Acabado esto volvería a mi casa.
Si alguien preguntaba por mi esposa les diría que había viajado a España a visitar a su hermana, y que no sabía cuando volvería.
Pensando en todo esto me dormí satisfecho conmigo mismo, por el plan genial que había trazado, y que pensaba nunca despertaría sospechas.

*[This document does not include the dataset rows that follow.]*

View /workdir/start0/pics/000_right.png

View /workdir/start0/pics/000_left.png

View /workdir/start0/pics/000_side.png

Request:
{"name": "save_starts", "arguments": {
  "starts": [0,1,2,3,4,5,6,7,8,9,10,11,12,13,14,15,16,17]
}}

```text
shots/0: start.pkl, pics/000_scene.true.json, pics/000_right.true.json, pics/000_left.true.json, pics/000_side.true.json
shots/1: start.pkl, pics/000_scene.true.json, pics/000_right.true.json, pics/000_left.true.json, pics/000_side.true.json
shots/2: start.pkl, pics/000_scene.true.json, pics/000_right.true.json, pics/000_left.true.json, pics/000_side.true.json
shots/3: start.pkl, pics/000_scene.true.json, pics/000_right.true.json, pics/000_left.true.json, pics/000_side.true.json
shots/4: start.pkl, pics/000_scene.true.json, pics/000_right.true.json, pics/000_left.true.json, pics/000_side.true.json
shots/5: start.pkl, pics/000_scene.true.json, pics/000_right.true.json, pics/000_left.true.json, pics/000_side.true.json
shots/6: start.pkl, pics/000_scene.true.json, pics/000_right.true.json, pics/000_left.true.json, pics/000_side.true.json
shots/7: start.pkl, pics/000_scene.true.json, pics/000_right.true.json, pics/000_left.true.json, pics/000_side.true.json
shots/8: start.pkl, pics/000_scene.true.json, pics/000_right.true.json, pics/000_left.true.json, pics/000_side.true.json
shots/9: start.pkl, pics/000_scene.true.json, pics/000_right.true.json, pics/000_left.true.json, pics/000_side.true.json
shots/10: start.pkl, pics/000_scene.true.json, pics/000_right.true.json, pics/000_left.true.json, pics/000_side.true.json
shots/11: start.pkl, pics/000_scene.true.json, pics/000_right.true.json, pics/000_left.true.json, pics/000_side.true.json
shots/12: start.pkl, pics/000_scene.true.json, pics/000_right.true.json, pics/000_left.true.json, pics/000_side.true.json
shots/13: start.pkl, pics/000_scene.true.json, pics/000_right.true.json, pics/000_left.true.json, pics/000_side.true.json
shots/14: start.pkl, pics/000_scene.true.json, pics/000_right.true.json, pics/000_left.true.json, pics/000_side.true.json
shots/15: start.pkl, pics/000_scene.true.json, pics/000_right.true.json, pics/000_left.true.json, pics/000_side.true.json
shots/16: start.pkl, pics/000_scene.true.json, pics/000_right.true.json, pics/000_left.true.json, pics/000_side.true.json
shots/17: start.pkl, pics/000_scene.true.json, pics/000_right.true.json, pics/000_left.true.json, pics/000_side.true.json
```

No sabía cuanto tiempo había pasado durmiendo pero desperté con una extraña sensación. Abrí los ojos. Aun era de noche. Vi la pala apoyada en la pared pero no recordaba haberla dejado allí. Levanté un poco la cabeza y vi a mi mujer parada al costado de la cama que, con una mano colocaba el almohadón en el respaldo de la cama, y con la otra sostenía en alto la barra de hierro que yo guardaba en mi cajón. Aterrado la miré a la cara. Tan solo vi una máscara con una sonrisa tonta en ella. Solo los ojos eran vivaces, con un dejo de locura. Un grito trató de salir de mi garganta en el momento en que la barra bajaba, violentamente, sobre mi cabeza.